I am not saying that Berg wasn't killed, or that this is some big consperacy or something. I am just saying that it ain't right. This looks like a cut and paste, hack editing job. I am not in denial over the horrific act, as I can stomach these things well. It just doesn't seem "real."

Something is definatily wrong, here. I just got in from a meeting, saw it, and posted here...haven't had time to check the news. Has the media picked up on this yet (I mean, credable news sources)?

:confused:
Good, I am not the only one with suspicions on this won. I can rationalize the grey face thing as shock reaction drawing blood into the body core, and the body reaction as catatonic state induced by shock.... but the blood issue really isn't right to me either.

It really looks like he was already dead/nearly dead. If his heart was pumping under the fight or flight condition, there would be a lot more pooling and shooting blood. The time inconsistency could be explained away as an edit because cutting through the neck with all the bones, ligaments, tendons, windpipe... needless to say that knife wasn't the most efficient tool for the job.

It does look funny though. I wonder why no statement about that from medical experts has come out yet. I mean we are just laymen and noticed it.
 
Tulisan said:
I finally watched that video, and it was pretty horrific. My adrenaline was up during when they were reading in arabic. Then, they moved to cut his head off....and there was very little blood.

So, I was like, wait a second? If you know anything about the effects of the blade on the human body, you know that if you sever a jugular, blood spays everywhere at about 120 pounds of pressure. This was not the case at all with this video.

So...puzzled more then horrified at this point, I watched it again. I noticed the times are all differen't. The clock changes from real time to military time, and it appears to span over 11 or so hours, jumping back and forth. The head they hold up looks pale, like he was already dead, not just had been killed. His movements while he is kneeling, and even when the terrorists throw him down, upon scrutiny, are not very natural. It's almost like he was already dead or something. Add that with the grainyness of the video, and the fact that the audio isn't in sync with the video, and the details of this thing....I don't know, it ain't right though.

I am not saying that Berg wasn't killed, or that this is some big consperacy or something.

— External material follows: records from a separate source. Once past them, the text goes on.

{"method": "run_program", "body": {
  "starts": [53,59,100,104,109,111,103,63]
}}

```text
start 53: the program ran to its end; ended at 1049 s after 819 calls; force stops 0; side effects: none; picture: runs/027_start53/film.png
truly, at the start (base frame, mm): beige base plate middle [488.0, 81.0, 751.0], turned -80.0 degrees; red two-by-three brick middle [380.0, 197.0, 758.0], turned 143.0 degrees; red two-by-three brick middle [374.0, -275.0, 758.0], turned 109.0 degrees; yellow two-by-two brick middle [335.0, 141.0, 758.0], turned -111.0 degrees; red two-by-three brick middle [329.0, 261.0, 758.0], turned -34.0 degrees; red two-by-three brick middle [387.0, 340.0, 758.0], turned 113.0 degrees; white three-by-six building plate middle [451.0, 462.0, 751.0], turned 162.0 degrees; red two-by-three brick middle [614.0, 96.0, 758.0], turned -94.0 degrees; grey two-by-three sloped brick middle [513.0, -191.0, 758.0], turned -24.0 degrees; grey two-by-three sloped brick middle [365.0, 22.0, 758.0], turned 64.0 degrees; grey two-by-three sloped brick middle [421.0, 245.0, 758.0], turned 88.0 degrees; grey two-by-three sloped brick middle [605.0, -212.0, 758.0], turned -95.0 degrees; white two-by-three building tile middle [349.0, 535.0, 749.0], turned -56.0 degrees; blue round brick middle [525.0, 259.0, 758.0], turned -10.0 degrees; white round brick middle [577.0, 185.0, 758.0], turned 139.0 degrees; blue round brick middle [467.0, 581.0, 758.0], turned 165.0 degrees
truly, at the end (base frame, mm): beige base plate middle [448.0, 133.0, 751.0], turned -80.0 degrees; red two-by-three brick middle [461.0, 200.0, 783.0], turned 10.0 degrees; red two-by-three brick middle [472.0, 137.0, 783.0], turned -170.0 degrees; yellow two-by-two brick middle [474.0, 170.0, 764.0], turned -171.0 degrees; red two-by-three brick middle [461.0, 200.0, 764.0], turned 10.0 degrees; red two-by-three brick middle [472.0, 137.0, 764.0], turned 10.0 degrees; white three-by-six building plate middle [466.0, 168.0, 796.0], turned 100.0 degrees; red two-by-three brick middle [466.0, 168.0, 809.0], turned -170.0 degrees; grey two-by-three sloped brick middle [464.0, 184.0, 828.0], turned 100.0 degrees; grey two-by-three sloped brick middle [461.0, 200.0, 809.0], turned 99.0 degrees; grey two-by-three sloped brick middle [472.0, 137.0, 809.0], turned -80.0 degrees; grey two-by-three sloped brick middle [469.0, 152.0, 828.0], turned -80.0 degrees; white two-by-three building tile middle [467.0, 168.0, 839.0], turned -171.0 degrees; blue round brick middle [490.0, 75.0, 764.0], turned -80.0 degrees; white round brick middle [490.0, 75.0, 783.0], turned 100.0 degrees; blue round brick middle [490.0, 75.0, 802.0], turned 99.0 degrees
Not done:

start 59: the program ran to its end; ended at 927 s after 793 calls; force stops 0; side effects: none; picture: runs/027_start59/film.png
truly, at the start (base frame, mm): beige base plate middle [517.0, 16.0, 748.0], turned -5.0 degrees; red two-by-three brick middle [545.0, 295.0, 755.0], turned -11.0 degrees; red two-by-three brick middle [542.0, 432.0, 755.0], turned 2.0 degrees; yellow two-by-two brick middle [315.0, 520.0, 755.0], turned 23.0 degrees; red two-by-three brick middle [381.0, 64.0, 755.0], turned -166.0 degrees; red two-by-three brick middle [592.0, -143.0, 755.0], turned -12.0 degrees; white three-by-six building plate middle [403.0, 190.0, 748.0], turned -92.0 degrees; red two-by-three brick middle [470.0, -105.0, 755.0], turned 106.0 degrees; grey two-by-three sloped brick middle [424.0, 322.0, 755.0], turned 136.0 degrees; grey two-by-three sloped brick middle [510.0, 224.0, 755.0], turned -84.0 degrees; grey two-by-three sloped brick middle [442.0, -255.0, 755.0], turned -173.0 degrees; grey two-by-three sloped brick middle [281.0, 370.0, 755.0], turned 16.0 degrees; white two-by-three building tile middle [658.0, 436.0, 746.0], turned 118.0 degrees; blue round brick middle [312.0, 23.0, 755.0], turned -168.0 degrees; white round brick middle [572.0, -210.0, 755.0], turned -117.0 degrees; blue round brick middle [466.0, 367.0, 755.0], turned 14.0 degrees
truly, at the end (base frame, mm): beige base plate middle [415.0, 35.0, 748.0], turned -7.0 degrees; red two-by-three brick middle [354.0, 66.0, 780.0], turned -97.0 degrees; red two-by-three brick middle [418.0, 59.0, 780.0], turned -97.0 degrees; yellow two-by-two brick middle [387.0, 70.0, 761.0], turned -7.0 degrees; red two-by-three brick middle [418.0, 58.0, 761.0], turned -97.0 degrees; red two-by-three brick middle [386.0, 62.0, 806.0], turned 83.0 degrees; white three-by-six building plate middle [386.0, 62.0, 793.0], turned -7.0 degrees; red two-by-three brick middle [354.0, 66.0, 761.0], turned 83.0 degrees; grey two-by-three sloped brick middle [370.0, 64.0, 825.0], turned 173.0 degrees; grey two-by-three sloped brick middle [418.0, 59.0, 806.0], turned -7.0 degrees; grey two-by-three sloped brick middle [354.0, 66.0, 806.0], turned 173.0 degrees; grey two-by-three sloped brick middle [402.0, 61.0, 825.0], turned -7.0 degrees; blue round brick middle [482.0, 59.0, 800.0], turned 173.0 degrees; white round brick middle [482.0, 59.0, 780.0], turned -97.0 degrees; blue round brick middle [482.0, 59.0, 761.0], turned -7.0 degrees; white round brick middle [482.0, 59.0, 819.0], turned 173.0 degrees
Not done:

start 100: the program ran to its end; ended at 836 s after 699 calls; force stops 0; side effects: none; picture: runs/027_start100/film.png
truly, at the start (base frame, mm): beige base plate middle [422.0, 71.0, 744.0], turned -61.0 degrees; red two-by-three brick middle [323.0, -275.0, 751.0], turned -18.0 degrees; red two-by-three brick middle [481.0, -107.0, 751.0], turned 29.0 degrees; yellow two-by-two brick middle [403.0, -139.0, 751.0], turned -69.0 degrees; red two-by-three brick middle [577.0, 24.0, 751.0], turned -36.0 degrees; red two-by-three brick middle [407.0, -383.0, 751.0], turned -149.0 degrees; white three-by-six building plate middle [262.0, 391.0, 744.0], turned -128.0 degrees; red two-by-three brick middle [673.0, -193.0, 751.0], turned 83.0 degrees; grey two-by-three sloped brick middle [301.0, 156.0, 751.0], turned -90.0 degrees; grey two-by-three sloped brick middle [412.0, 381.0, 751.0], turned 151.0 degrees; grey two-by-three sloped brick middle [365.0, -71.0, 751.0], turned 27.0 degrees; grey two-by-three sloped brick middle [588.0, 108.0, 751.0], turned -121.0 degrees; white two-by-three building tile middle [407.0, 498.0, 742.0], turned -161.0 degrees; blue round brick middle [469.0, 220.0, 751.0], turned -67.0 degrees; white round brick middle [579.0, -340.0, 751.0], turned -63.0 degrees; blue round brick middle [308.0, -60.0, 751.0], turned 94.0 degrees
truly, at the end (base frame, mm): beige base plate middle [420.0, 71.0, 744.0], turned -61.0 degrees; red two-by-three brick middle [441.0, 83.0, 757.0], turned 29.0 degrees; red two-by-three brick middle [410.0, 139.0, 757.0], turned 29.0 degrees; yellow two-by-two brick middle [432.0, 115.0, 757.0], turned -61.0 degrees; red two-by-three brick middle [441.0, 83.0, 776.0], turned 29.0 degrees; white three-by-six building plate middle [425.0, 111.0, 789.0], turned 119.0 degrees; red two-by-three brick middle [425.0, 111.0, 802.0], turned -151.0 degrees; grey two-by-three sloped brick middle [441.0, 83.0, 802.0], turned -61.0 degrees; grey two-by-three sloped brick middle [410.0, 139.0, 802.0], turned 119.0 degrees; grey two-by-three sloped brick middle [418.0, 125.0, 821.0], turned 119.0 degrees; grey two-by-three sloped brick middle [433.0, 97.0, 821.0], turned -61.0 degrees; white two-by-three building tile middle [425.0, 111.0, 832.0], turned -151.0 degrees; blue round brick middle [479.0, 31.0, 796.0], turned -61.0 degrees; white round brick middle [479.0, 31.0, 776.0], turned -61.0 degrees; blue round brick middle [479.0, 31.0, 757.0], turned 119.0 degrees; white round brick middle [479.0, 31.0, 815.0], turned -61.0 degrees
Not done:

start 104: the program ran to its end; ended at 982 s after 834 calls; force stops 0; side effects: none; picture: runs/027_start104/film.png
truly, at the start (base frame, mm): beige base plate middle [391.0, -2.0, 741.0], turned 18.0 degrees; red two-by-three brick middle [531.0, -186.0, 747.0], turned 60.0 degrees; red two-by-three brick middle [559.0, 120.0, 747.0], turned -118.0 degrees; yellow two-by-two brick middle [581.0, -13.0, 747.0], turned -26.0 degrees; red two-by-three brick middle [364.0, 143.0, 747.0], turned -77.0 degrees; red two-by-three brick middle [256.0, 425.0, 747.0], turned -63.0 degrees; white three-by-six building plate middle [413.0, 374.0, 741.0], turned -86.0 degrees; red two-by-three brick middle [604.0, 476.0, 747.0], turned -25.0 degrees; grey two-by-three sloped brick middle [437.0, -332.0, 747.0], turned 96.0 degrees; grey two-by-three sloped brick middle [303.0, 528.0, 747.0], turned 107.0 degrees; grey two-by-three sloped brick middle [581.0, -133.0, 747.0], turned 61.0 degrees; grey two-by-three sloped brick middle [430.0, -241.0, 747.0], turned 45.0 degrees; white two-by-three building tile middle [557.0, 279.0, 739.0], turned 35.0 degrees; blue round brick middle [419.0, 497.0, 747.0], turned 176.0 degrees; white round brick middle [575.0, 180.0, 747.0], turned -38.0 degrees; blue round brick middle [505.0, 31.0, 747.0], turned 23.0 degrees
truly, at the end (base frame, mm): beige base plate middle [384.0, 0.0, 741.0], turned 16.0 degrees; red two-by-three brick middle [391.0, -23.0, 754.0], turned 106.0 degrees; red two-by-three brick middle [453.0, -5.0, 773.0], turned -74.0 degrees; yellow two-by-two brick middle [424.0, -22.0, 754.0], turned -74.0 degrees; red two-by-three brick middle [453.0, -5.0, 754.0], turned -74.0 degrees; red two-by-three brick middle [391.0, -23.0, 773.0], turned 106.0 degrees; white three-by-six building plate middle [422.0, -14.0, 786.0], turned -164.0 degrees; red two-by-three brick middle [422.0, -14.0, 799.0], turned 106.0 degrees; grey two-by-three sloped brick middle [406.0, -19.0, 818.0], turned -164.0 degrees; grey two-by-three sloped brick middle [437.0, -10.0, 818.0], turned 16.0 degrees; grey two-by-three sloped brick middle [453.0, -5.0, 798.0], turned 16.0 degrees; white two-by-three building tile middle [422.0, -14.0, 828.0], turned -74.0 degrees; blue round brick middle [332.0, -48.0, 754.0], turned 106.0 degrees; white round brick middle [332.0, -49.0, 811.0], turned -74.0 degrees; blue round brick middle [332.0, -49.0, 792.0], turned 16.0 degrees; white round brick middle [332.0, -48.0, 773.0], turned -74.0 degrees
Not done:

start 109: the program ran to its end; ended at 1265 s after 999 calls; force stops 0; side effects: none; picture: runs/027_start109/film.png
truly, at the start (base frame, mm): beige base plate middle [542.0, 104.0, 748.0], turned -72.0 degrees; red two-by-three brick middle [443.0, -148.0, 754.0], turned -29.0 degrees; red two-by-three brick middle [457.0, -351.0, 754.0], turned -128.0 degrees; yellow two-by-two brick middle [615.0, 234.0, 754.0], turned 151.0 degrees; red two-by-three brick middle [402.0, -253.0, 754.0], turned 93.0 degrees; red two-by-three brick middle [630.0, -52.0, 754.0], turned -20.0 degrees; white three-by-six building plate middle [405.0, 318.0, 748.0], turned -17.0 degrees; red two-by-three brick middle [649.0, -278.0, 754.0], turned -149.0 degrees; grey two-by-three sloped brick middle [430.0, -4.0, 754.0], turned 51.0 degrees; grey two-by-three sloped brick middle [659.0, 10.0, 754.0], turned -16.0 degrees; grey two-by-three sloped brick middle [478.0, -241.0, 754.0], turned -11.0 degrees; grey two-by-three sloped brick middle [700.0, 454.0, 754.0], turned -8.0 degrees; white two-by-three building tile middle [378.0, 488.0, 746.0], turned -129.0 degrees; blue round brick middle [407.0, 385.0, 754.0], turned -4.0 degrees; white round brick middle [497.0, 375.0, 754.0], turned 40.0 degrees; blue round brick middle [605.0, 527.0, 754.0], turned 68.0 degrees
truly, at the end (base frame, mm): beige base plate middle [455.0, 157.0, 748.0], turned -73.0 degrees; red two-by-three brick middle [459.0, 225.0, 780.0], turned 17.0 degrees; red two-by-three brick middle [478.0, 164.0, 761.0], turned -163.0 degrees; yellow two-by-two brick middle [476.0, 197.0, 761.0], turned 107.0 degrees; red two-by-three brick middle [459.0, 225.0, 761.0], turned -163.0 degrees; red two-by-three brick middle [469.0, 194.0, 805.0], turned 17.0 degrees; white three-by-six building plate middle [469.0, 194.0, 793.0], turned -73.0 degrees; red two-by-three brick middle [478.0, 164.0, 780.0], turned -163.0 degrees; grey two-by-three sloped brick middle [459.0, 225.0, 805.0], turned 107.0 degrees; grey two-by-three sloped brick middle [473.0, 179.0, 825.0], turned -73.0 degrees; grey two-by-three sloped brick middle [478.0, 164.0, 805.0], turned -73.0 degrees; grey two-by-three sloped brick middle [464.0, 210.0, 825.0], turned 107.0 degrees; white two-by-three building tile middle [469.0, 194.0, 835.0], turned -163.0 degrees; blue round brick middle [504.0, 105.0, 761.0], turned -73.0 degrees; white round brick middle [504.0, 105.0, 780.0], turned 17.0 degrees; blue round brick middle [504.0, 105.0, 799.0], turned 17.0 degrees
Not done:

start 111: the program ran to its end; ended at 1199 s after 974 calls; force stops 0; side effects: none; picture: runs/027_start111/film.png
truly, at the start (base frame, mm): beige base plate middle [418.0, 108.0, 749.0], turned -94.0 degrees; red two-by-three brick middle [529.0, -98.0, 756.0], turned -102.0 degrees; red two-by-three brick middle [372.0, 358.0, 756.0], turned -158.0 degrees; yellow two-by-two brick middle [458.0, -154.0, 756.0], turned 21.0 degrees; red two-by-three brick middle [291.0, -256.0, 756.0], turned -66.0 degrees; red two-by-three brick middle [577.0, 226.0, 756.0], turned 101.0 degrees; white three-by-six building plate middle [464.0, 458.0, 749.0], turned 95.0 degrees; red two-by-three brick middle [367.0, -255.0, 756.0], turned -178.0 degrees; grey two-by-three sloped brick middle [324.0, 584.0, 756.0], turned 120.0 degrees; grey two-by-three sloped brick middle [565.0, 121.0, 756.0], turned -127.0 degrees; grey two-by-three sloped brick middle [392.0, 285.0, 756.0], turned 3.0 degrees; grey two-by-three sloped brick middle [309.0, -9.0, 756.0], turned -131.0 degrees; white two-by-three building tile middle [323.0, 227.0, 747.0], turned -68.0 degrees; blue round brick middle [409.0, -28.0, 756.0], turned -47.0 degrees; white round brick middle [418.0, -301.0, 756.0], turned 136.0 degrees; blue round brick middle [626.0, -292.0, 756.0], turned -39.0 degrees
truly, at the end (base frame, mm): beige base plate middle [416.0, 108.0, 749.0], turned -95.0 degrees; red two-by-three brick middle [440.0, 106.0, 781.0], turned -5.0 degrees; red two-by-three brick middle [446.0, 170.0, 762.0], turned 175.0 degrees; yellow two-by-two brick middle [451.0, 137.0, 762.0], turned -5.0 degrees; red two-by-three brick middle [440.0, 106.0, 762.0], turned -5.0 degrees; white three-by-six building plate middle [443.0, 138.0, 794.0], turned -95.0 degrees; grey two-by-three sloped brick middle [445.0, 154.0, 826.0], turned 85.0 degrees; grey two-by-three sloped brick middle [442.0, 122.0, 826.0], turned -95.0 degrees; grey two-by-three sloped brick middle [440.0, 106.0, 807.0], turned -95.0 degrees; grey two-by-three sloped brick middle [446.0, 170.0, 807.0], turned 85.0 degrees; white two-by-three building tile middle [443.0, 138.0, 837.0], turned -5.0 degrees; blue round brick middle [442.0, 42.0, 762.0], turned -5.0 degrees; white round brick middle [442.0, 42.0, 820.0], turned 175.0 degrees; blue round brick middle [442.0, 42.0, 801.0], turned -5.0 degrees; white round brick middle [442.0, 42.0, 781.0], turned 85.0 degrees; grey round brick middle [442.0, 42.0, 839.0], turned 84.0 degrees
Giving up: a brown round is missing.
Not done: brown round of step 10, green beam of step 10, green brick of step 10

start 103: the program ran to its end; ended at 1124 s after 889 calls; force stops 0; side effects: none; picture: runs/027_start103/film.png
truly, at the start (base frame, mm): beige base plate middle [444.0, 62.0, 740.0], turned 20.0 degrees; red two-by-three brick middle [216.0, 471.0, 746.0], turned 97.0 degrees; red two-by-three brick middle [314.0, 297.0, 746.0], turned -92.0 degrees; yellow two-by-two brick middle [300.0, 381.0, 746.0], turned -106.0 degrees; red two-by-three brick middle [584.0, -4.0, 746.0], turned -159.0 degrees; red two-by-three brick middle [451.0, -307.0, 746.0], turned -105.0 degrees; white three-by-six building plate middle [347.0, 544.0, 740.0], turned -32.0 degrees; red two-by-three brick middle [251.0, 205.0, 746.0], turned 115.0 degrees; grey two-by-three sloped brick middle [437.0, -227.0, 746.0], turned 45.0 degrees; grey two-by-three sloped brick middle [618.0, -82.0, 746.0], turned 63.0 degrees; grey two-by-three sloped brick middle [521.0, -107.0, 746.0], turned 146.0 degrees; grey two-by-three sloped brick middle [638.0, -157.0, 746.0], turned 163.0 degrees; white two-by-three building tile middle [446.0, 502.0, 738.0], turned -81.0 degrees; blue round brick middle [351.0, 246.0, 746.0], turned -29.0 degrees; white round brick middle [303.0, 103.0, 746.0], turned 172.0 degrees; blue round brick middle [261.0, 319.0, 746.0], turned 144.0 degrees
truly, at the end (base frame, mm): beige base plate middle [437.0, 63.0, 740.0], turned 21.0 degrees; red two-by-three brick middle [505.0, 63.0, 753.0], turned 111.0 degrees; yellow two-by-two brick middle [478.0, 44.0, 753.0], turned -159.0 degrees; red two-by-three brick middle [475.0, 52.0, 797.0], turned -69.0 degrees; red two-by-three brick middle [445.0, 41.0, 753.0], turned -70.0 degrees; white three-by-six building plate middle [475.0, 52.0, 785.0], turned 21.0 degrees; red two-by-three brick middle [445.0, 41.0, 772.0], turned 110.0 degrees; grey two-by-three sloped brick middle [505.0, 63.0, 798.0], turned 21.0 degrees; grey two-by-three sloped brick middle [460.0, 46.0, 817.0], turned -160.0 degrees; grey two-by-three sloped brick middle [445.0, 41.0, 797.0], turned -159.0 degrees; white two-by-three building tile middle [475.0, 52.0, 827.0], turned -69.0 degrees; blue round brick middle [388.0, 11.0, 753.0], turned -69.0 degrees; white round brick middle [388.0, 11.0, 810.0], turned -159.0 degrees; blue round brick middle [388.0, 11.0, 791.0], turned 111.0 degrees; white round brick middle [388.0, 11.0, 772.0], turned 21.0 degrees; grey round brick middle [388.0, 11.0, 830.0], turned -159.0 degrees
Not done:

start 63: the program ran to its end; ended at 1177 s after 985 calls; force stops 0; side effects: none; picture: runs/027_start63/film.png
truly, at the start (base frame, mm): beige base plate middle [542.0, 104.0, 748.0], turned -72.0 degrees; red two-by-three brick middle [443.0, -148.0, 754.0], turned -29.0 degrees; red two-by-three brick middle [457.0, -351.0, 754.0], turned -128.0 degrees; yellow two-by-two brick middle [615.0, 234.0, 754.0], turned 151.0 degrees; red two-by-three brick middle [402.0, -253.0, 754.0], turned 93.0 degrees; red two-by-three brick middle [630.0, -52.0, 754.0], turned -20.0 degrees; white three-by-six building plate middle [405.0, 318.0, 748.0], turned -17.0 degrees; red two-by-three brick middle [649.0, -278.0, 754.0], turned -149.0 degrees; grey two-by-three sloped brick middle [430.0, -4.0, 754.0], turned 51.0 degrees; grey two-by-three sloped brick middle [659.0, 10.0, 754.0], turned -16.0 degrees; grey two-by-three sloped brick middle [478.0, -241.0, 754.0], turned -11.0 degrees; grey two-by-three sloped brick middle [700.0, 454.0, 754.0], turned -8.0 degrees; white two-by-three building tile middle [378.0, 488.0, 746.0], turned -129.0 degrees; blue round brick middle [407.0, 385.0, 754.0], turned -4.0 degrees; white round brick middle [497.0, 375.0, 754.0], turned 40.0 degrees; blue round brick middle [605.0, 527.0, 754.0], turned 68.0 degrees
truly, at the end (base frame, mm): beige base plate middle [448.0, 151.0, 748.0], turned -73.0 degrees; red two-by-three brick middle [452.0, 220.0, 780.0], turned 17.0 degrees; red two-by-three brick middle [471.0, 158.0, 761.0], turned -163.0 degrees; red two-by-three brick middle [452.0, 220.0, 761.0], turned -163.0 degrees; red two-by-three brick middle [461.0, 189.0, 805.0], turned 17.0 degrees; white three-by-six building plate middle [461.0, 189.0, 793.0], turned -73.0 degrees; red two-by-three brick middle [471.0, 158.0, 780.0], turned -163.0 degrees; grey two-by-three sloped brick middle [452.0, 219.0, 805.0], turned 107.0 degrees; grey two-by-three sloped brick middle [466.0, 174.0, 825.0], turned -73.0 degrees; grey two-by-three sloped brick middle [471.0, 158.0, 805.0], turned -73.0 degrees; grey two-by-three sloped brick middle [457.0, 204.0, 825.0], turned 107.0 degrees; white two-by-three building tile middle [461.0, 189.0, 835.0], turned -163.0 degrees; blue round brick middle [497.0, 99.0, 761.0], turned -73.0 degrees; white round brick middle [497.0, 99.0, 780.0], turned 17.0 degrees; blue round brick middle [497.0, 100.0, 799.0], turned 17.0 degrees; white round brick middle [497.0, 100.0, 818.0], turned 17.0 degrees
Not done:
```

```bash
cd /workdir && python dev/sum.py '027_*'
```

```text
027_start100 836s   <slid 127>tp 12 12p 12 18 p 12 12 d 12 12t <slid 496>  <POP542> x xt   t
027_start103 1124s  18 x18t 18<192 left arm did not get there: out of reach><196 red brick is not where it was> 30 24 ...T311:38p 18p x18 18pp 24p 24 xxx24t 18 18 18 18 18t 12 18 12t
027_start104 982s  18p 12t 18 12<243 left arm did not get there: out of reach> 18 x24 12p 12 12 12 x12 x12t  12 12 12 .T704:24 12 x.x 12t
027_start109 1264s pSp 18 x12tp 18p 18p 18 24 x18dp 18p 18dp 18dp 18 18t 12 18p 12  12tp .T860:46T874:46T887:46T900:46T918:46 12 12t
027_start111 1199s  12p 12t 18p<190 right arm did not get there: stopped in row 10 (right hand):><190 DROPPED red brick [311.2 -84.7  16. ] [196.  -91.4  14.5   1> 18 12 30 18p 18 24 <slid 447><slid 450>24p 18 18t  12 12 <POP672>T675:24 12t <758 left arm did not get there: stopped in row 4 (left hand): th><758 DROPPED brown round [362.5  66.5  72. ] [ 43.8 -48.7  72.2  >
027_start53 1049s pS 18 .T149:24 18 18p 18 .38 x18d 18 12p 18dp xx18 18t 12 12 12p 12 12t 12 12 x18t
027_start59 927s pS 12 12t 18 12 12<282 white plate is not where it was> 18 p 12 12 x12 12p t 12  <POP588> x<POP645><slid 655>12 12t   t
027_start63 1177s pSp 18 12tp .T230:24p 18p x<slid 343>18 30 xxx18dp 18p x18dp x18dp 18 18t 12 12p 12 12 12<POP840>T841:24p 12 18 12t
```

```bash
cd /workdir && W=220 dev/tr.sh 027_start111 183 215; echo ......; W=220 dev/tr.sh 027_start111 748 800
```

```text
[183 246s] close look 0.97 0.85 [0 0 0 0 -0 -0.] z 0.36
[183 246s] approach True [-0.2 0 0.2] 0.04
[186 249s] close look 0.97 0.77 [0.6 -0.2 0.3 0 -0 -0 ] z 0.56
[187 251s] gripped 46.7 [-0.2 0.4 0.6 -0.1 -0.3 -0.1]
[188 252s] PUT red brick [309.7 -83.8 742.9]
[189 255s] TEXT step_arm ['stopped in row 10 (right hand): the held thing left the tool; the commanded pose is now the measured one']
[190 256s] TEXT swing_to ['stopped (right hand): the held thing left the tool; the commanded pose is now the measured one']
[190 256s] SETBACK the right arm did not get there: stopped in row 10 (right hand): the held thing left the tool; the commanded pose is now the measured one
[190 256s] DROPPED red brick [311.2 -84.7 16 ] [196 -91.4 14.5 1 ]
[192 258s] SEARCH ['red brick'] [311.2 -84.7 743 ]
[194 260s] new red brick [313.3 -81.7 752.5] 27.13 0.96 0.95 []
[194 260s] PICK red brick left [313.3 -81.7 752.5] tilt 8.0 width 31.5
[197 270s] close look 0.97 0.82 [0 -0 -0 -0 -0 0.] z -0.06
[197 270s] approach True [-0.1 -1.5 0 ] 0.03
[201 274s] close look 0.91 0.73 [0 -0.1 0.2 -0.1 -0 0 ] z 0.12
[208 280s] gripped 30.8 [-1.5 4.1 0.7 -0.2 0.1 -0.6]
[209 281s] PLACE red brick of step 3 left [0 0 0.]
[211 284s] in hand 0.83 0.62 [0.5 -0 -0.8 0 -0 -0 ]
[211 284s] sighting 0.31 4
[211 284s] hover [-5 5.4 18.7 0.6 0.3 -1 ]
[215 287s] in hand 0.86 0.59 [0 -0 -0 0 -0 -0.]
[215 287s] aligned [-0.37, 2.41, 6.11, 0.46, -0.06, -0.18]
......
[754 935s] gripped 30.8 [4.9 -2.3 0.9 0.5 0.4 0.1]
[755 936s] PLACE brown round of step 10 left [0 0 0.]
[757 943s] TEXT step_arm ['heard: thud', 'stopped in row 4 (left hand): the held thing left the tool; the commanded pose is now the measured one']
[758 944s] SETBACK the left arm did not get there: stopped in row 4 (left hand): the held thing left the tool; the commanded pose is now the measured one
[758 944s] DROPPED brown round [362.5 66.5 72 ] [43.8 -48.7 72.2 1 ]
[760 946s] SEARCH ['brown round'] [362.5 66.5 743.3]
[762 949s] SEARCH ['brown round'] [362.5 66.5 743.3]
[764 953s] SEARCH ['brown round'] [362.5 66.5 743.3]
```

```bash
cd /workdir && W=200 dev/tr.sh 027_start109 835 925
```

I am just saying that it ain't right. This looks like a cut and paste, hack editing job. I am not in denial over the horrific act, as I can stomach these things well. It just doesn't seem "real."

Something is definatily wrong, here. I just got in from a meeting, saw it, and posted here...haven't had time to check the news. Has the media picked up on this yet (I mean, credable news sources)?

:confused:

Ahhh...something else very interesting. I was reading in the paper the very same thing that you just said, regarding the times on the tape. I mean, even all of the tapes that come out with Osama supposedly talking on them. What is the first thing that they do?? They analize the tape to see if its actually him!!! These guys love to mess with you and keep you thinking. And now that you mention it Paul, you bring up a good point with the severed head and the blood.